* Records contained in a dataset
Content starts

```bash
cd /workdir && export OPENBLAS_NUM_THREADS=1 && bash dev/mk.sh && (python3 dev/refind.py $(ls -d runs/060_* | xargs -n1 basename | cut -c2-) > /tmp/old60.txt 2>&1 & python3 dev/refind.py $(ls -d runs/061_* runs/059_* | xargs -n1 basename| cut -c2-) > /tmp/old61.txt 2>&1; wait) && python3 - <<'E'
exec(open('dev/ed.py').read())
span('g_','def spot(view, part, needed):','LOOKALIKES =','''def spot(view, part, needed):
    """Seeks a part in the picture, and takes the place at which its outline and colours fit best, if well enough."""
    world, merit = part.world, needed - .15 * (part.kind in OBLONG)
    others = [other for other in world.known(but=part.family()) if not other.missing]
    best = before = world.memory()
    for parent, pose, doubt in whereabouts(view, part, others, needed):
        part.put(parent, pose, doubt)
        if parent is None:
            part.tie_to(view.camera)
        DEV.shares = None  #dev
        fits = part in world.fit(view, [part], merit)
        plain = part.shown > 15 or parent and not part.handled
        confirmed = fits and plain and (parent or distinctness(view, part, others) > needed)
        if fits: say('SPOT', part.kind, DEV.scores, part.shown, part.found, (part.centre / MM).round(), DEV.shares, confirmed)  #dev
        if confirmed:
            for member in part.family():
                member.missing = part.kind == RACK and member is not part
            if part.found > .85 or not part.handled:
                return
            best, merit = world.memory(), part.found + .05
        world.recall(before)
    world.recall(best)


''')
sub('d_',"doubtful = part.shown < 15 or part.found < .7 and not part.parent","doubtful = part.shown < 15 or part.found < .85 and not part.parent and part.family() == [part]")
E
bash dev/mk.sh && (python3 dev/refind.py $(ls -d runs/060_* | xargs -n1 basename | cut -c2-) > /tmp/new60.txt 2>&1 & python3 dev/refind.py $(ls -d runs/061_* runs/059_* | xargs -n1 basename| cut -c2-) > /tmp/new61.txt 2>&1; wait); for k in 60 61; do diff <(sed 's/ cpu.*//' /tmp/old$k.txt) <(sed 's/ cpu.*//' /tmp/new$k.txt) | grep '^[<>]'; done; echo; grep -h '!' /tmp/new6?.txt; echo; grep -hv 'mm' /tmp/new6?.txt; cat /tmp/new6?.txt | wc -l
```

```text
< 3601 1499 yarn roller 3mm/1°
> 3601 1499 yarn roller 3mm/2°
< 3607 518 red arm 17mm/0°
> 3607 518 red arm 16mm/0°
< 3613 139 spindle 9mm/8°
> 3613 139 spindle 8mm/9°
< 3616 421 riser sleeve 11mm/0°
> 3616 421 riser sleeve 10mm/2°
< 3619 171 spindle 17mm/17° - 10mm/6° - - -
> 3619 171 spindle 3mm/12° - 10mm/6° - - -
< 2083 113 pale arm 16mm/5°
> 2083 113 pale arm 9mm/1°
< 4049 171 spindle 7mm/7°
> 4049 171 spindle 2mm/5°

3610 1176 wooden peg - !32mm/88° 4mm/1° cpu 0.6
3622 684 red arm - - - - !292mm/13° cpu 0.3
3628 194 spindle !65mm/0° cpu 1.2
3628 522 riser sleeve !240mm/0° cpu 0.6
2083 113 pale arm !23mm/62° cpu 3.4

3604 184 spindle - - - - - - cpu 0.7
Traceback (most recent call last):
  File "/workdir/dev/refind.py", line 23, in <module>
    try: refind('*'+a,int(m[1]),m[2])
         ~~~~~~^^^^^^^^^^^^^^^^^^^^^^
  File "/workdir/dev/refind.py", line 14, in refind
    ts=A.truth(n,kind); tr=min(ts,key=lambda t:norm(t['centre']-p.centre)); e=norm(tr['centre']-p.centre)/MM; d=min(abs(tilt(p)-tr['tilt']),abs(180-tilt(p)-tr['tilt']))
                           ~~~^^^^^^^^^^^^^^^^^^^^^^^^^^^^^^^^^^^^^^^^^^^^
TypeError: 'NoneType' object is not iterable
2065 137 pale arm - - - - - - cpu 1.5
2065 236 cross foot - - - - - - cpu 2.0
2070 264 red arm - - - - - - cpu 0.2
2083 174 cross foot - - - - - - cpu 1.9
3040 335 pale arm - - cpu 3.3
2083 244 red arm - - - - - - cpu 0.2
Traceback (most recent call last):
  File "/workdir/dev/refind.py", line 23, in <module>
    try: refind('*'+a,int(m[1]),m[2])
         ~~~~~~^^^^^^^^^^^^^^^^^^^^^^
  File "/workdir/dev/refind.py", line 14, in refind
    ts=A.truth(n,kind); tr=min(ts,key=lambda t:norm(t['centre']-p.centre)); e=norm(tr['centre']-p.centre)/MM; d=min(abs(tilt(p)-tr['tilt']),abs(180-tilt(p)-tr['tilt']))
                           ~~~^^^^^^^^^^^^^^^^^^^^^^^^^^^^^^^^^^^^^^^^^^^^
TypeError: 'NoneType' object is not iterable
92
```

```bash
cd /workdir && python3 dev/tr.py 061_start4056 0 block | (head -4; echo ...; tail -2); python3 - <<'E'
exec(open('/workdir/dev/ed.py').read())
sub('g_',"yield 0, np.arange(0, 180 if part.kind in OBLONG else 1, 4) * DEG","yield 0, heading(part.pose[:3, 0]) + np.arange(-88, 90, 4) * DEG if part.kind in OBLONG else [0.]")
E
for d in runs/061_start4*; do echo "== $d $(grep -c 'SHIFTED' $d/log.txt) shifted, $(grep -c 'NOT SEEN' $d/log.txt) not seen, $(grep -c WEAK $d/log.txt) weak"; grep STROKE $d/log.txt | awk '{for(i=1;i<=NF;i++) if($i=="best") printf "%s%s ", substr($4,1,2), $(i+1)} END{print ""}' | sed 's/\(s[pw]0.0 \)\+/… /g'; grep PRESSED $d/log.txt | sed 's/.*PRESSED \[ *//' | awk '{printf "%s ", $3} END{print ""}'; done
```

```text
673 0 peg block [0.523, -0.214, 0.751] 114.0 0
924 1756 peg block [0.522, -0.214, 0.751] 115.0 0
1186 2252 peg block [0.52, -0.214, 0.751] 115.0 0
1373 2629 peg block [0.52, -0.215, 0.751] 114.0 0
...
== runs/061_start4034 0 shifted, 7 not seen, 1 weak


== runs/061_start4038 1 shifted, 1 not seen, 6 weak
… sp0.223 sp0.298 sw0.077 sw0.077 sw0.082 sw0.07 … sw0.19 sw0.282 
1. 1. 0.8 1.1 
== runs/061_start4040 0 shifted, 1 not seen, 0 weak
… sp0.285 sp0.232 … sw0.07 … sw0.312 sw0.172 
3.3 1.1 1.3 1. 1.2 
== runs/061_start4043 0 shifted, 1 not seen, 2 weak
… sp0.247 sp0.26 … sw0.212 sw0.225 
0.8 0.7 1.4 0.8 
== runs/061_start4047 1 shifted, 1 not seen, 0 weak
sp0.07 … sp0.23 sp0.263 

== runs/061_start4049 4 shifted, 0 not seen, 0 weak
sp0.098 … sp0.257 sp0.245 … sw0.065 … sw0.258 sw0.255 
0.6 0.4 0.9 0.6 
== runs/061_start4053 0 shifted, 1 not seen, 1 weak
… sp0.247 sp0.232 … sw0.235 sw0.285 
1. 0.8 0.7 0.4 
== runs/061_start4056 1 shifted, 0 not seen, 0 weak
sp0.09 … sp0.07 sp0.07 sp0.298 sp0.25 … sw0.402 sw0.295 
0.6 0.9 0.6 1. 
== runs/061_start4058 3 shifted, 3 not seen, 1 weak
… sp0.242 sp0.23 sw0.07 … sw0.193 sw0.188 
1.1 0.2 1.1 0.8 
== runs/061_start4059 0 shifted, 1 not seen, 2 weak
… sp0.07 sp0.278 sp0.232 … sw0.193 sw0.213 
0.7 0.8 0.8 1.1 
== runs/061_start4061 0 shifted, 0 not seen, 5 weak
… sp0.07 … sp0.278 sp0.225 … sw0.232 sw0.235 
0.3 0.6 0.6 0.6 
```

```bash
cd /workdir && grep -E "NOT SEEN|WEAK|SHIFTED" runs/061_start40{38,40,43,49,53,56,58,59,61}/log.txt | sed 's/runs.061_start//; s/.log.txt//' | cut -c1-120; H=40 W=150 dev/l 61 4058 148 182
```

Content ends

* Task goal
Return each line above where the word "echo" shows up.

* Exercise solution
bash dev/mk.sh && (python3 dev/refind.py $(ls -d runs/060_* | xargs -n1 basename | cut -c2-) > /tmp/new60.txt 2>&1 & python3 dev/refind.py $(ls -d runs/061_* runs/059_* | xargs -n1 basename| cut -c2-) > /tmp/new61.txt 2>&1; wait); for k in 60 61; do diff <(sed 's/ cpu.*//' /tmp/old$k.txt) <(sed 's/ cpu.*//' /tmp/new$k.txt) | grep '^[<>]'; done; echo; grep -h '!' /tmp/new6?.txt; echo; grep -hv 'mm' /tmp/new6?.txt; cat /tmp/new6?.txt | wc -l
cd /workdir && python3 dev/tr.py 061_start4056 0 block | (head -4; echo ...; tail -2); python3 - <<'E'
for d in runs/061_start4*; do echo "== $d $(grep -c 'SHIFTED' $d/log.txt) shifted, $(grep -c 'NOT SEEN' $d/log.txt) not seen, $(grep -c WEAK $d/log.txt) weak"; grep STROKE $d/log.txt | awk '{for(i=1;i<=NF;i++) if($i=="best") printf "%s%s ", substr($4,1,2), $(i+1)} END{print ""}' | sed 's/\(s[pw]0.0 \)\+/… /g'; grep PRESSED $d/log.txt | sed 's/.*PRESSED \[ *//' | awk '{printf "%s ", $3} END{print ""}'; done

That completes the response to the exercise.